Mummy misses you so very badly! We had a hard week this week, a hard month in fact! Your great grandma passed away on 9 Feb after being rushed into hospital, your Mummy will miss her so please say hello to her from us. I hope you are having fun together sweetheart. We had an appointment with a consultant on Wednesday, he was horrible and to be honest we would have gotten more sympathy from a traffic warden! Mummy just wonders how much more life has to throw at us, when will we have had enough?!
People tell me you will send us a rainbow, I don't like it because I then wonder why haven't you sent one already?! Mummy knows you would send one if you could but sadly it doesn't work like that does it? Just like life doesn't work based on scales of good and bad, you can be an utter shit and still get all your heart desires! Mummy is just feeling low today and the all too usual feeling of disappointment is creeping in... Another month, another cycle, another hammer to my heart. When will this end???? Please end, please end, PLEASE END!!!
Why do bad things keep happening to us? Why can't we catch a break? Why, why, why???? Mummy. Needs. Hope! Imagine it, a sibling maybe even two... Twins even! The thought just makes Mummy's heart want to burst out of her body, it would just be the most amazing thing ever, a bright shinning light in all this darkness. Your siblings would have the best life we could ever offer them and man o man they would have the most incredible big sister! Please tell me we deserve that, please tell me one day our dream will come true?!
Sorry sweetheart, I seem to only write when I feel in depths of despair! Mummy does smile, I promise you that. Daddy does too! Mummy had a nice day yesterday, I saw Jess for lunch which was lovely, Mummy even sat and faced a couple with a newborn without flinching, Mummy is getting stronger! Then your Daddy and I went to see "Ex-Machina" and then went to ASK for some food, it was really nice but coming home to an empty house is difficult.

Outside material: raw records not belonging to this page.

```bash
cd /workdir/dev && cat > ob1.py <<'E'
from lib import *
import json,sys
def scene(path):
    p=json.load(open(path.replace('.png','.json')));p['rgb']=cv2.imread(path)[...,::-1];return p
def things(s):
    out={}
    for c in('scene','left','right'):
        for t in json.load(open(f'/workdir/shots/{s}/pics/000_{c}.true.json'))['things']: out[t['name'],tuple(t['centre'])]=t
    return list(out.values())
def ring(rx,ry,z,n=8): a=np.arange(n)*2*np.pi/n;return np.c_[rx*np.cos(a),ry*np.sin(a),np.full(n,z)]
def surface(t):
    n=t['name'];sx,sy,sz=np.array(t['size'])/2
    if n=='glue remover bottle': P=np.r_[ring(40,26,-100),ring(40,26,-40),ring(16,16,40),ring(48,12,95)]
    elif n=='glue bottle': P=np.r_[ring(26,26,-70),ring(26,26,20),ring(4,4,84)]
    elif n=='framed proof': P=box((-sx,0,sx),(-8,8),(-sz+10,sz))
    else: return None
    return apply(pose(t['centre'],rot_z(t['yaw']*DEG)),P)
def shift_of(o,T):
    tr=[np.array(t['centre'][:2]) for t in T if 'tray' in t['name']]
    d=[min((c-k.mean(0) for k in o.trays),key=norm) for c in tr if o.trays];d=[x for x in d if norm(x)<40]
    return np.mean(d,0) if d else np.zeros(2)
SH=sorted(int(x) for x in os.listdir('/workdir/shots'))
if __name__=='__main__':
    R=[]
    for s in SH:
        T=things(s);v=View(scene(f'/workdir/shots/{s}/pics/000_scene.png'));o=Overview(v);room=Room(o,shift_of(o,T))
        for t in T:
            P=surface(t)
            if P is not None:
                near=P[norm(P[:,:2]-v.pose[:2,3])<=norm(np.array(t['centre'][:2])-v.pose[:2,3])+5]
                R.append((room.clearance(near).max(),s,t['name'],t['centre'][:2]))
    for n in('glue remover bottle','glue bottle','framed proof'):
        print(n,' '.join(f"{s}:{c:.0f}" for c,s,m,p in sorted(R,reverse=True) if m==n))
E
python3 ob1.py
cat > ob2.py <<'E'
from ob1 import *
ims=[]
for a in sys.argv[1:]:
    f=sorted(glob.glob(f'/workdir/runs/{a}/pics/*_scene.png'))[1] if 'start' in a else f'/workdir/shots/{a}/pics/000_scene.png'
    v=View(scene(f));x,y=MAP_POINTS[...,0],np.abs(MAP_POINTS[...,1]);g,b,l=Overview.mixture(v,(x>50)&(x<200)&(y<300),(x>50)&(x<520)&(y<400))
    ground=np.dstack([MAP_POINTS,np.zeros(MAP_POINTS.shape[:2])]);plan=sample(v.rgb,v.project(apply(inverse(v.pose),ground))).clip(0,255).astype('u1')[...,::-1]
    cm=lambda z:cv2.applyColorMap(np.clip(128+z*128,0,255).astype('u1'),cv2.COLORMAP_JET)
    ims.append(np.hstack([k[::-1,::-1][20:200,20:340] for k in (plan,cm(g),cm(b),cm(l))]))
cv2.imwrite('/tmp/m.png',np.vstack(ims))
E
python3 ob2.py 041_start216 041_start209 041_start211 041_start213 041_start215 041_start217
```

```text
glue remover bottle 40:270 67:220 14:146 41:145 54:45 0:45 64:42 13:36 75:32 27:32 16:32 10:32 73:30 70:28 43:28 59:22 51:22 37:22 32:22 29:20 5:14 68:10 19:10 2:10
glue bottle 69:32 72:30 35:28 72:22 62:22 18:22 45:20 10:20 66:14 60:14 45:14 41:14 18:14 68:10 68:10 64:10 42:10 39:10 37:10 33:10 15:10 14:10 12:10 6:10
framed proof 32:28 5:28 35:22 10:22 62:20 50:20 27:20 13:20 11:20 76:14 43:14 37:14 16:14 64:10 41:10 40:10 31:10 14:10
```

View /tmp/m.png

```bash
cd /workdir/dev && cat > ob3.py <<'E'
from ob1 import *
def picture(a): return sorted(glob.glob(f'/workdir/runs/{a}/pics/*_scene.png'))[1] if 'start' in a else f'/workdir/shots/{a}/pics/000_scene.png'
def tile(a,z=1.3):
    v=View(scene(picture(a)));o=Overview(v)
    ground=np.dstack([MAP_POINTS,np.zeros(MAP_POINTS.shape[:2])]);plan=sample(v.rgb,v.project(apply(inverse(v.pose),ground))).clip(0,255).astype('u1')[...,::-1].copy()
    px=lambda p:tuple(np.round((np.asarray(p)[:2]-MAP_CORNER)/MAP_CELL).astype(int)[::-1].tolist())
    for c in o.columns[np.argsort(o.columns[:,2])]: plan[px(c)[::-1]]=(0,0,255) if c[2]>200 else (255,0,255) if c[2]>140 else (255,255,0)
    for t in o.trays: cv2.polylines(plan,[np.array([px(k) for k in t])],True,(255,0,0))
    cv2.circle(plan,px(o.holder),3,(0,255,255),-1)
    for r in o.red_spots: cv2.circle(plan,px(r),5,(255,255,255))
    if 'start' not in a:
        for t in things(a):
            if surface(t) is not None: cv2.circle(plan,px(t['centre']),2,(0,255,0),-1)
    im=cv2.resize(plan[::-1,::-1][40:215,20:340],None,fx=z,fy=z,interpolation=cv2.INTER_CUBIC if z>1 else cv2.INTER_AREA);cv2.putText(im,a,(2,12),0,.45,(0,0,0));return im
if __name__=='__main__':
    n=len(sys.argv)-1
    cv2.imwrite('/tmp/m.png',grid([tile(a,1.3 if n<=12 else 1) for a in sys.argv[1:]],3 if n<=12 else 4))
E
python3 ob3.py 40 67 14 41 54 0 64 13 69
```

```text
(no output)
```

Mummy also saw your fauntie Tilly and little cousins Finn and Sofia on Tuesday. Finn is turning into a right cheeky monkey, he makes Mummy laugh! Sofia is getting bigger and she is sitting up and smiling and laughing now. Mummy held her for ages and it didn't make me sad, I guess it is because I know she isn't you! Mummy just wishes you were there too... You would be so big now, almost 8 months old!
It's your Daddy's birthday next week, I think it will be tough but Mummy will try to make him smile! The following week is Mother's Day, my first! I wonder if anyone will remember I am still a Mummy? It's just another day to dread! Whilst it is a nice thought for all those "normal" Mummies out there it is like losing on a game show for us... "Look what you could have won!" Maybe one day it won't be so sad for me?! I don't know, so much can go wrong!
Mummy spoke to your Auntie Hedge the other day, she was drunk... She's a funny! We had a nice chat though, Mummy loves her very, very much!
Right gorgeous girl, I am going to have a nice soak in the bath, maybe that will make me feel a little lighter?!
We love you!
We miss you!
I kiss your picture three times before I go to sleep, one for me, one for Daddy and one for Marley. Then I whisper " Love you, miss you, wish you were here!" That will always be true! I just cannot believe you are gone!